Фермеры, увидев такое, повставали с мест, поднялись со скамей, потянулись к столу, готовы были в любой момент разорвать пресвитера, если он хоть как-то навредит дорогому Григорию Ивановичу. Вовец хотел отогнать священника, но Григорий Иванович предостерегающе поднял руку, и Вовец остановился, держа трубу наготове.
Пресвитер положил руку на голову больному, наклонился и осторожно коснулся пальцами перекошенной челюсти. Григорий Иванович боязливо дернулся. Вовец тоже вздрогнул.
— Больно так? — спросил пресвитер у Григория Ивановича. Тот несмело застонал. — Дело в том, — продолжил пресвитер, — что человек сам до конца не знает возможностей своего организма. Мы относимся к телу своему как к данности, полученной нами раз и навсегда. И, соответственно, любой недуг воспринимается нами как непоправимая катастрофа, способная лишить нас самого главного — нашего душевного покоя. А ведь тело наше — суть инструмент в руках Господних, и из нас, словно из аккордеонов, Господь извлекает удивительные звуки, нажимая на невидимые клавиши. Вот так! — Пресвитер резким движением нажал на челюсть, та щелкнула и стала на место.
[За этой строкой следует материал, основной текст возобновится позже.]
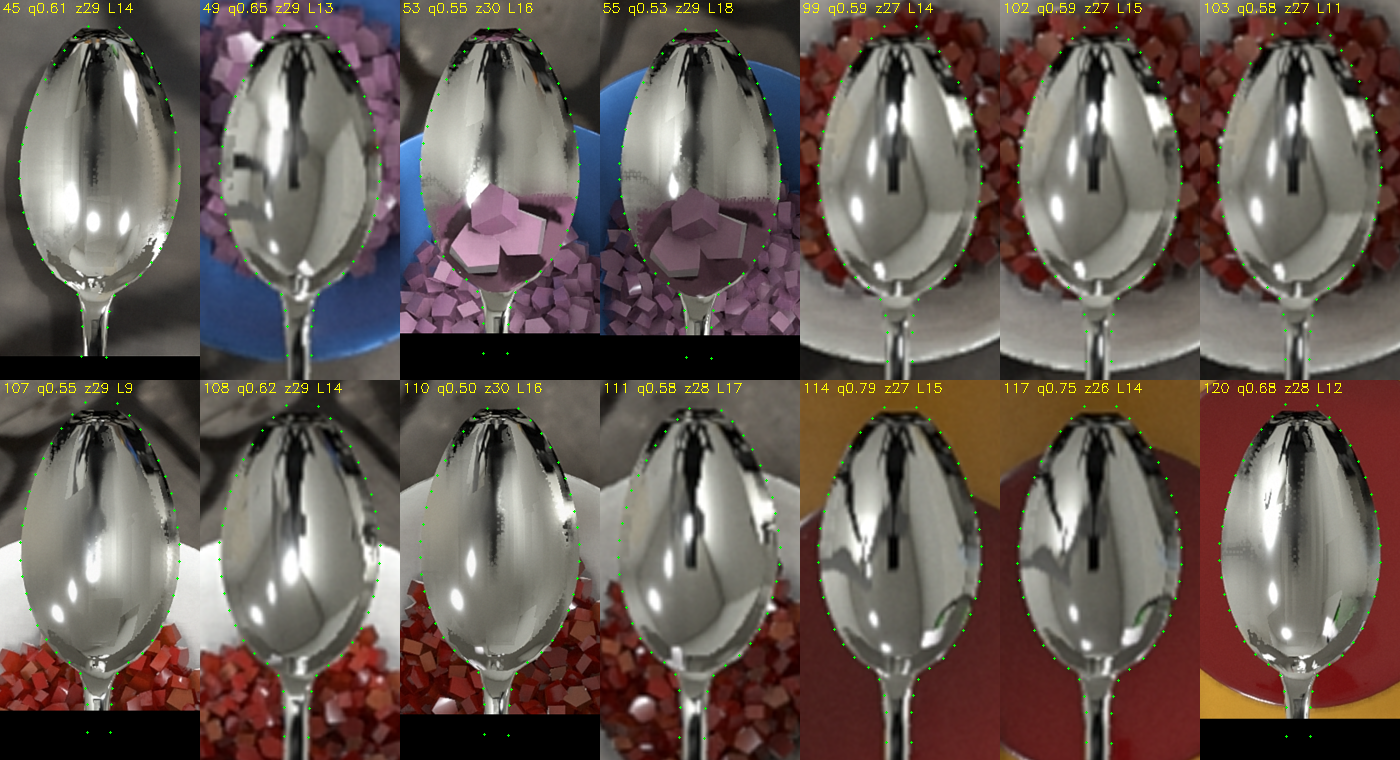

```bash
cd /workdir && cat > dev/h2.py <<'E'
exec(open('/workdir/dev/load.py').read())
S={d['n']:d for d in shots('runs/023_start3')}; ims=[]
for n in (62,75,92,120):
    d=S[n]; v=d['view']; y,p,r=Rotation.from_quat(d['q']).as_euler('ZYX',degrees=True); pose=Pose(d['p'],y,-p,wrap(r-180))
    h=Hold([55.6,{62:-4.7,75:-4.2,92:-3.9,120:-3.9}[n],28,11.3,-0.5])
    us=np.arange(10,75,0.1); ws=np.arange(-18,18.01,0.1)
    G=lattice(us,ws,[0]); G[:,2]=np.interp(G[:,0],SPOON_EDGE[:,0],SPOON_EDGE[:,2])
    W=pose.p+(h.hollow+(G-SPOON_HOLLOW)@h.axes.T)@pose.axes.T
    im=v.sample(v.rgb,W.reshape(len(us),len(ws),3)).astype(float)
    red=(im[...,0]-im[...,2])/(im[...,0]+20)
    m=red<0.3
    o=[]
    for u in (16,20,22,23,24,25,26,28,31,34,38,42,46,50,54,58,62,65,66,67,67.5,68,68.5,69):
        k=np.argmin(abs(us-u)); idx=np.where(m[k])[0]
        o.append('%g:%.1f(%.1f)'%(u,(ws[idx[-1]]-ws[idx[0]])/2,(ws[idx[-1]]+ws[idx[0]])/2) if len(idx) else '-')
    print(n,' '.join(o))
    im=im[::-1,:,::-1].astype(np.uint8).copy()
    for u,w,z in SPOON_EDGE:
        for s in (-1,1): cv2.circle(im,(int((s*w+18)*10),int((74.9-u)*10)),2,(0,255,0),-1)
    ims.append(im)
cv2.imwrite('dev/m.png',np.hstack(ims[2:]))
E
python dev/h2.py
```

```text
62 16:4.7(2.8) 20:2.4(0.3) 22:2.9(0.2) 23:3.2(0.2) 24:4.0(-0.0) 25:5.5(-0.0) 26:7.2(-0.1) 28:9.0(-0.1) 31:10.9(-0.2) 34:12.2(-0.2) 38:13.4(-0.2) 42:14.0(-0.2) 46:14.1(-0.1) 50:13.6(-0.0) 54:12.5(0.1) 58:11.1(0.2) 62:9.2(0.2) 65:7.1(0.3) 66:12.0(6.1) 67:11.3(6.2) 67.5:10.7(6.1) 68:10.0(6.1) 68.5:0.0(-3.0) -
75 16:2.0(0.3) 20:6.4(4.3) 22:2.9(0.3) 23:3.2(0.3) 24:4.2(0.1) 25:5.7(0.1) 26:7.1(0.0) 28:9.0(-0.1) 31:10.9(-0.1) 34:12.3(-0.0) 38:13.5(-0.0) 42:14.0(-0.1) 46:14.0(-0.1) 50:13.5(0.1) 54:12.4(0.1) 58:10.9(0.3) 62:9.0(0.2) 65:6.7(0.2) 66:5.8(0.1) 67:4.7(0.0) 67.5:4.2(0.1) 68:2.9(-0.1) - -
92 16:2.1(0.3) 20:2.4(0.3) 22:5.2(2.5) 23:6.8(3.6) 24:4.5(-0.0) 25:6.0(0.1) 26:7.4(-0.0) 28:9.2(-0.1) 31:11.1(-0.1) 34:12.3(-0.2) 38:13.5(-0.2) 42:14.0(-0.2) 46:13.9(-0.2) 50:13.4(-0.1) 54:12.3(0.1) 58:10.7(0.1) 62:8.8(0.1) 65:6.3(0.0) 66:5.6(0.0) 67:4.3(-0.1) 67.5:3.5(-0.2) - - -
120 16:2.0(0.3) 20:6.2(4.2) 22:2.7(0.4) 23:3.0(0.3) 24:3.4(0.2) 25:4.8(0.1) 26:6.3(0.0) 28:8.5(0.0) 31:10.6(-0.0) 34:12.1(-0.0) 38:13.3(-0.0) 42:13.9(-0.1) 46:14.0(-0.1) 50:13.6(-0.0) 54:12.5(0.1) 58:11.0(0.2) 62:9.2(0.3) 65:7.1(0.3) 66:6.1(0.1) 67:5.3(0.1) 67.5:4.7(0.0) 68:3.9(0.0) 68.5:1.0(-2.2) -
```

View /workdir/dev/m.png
Григорий Иванович даже не успел ойкнуть.
Священник отошел в сторону и удовлетворенно посмотрел на дело рук своих. Григорий Иванович неуверенно трогал рукой челюсть, открывал рот и жадно хватал воздух. Фермеры завороженно переводили взгляд то на пресвитера, то на Григория Ивановича.
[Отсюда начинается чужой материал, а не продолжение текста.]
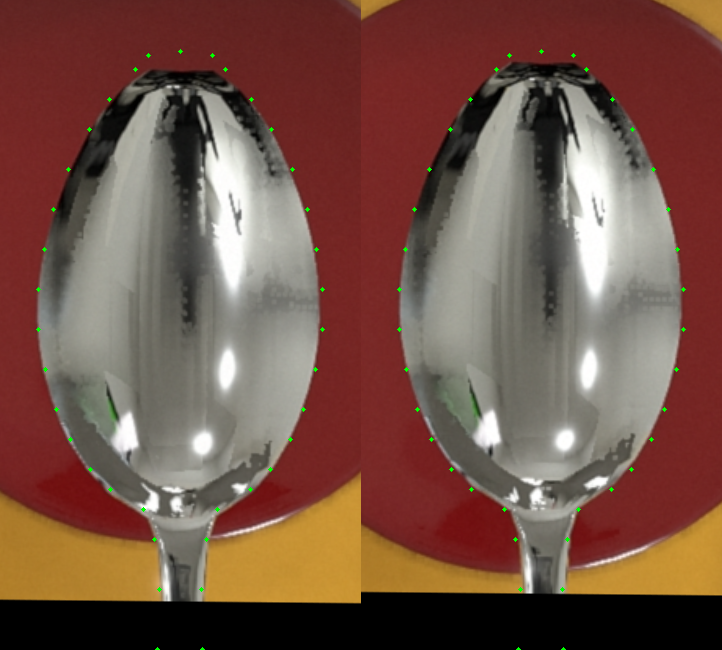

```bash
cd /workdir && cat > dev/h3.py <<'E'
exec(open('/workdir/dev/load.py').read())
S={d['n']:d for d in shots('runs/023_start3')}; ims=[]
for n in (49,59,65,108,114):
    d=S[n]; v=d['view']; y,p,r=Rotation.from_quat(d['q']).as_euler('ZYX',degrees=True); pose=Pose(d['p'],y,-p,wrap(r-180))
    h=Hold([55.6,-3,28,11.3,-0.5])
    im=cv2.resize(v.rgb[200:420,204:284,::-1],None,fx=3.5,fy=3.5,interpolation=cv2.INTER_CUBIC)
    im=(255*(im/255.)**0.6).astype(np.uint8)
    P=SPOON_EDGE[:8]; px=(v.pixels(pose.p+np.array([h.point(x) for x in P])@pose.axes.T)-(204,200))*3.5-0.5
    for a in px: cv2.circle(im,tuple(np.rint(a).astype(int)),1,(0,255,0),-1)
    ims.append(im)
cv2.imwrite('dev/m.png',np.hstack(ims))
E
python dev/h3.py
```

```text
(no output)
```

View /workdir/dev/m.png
— Послушайте, — не дал прийти им в себя пресвитер, — я хочу вам кое-что сказать. Вы идите, — повернулся он к нам, — я догоню.
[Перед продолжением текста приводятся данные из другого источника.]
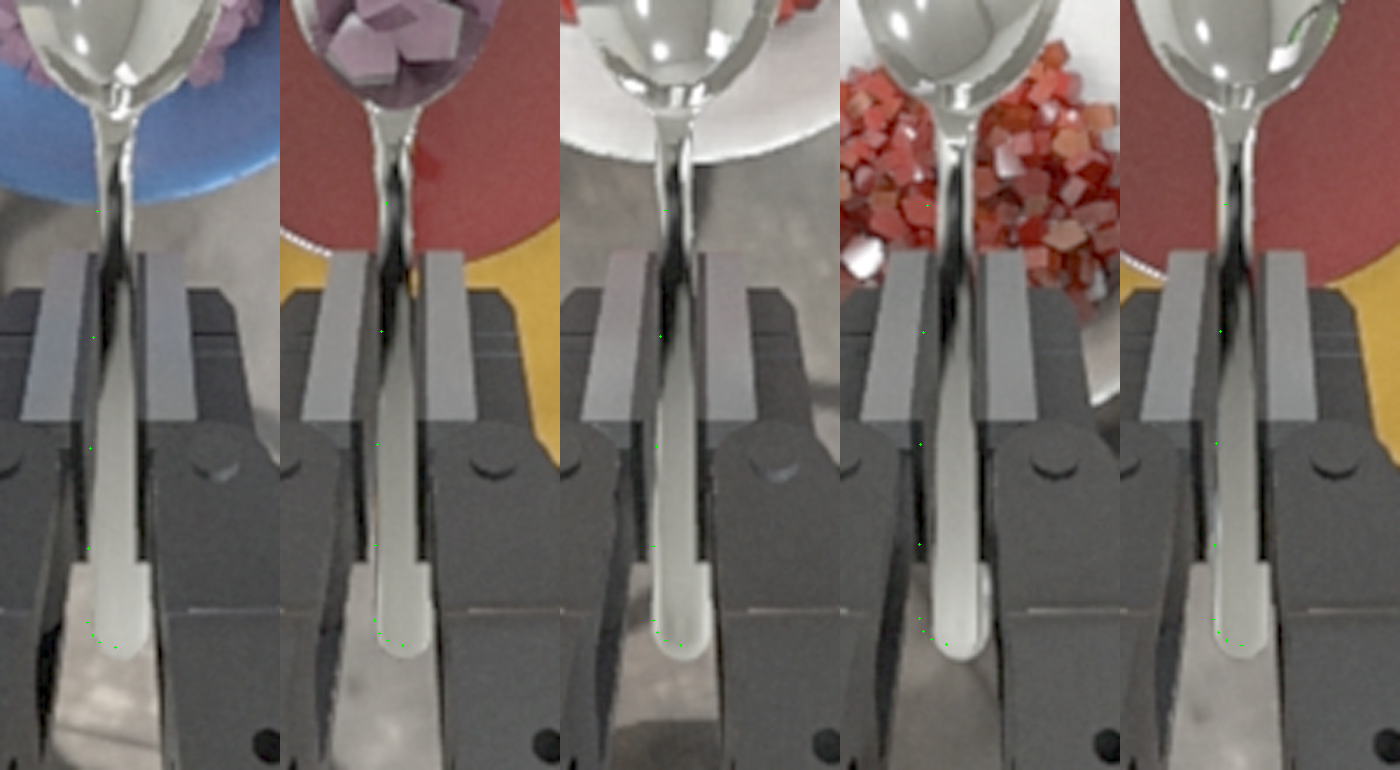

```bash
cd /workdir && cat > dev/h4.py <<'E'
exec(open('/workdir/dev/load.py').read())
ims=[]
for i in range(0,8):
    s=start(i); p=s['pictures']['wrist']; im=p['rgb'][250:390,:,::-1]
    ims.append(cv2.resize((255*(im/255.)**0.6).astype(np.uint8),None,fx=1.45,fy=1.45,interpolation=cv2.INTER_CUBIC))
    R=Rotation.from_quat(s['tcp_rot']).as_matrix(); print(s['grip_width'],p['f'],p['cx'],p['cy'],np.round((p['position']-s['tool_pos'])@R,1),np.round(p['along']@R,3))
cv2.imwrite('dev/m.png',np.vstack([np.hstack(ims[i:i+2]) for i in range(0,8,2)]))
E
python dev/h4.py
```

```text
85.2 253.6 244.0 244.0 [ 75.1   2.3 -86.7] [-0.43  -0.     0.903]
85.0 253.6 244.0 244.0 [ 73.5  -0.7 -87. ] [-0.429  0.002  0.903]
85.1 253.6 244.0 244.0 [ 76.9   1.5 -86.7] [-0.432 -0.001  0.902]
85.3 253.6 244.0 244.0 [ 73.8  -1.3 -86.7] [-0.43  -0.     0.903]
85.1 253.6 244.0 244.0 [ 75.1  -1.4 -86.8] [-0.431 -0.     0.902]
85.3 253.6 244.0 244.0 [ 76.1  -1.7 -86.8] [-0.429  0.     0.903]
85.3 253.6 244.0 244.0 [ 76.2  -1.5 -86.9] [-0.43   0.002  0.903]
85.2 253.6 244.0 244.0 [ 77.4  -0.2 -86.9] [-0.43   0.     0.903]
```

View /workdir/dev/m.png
— Отче, — не понял Сева, — а вы?
— Я догоню, догоню, — тверже повторил священник. — Идите к машине.
Я повернулся к дверям. Панк, стоявший у меня за спиной, вопросительно взглянул на Григория Ивановича, но тот как-то апатично кивнул, словно говоря, чего там, пропустите и не выебывайтесь. Я проскользнул в дверь, таща за собой Тамару, Сева вышел следом, заметил походя, как фермеры окружают пресвитера тесным кольцом, дернулся было назад, но тот смотрел нам вслед спокойно и снисходительно, будто убеждая не останавливаться. Панк выперся вместе с нами, растерянный и недовольный, и, не отвечая на расспросы фермеров, топтавшихся возле двери, повел нас назад, к волжане.
Солнце закатилось за гаражи, черный мазут остро отражал последние лучи. Подошли к машине. Сева поднял капот, разглядывая вмятины. Тамара села в автомобиль. Я тоже упал на свое место. Панк стоял рядом с Севой, не зная, что делать и как себя в этой ситуации повести.
— Они ему ничего не сделают? — тихо спросила Тамара.
— Не бойся, — ответил я. — Всё будет хорошо.
— Спасибо, что вступился за меня, — продолжала она. — Я так испугалась.
— Да всё нормально.
Панк подошел к Севе и тоже залез под капот. Пока его не было видно, я быстро достал мобильный, открыл и нашел последний набранный номер. Пошли гудки.
— Алло, — сказал Травмированный.
— Шур, это я, — я старался говорить тихо, чтобы не услышал панк — Слышишь?
— Герман? — узнал меня Травмированный. — Говори громче.
— Да не могу я громче, — так же прошептал я. — Что там у вас?
— Короче, Герман, — прокричал Травмированный. — Тебя тут с утра искали.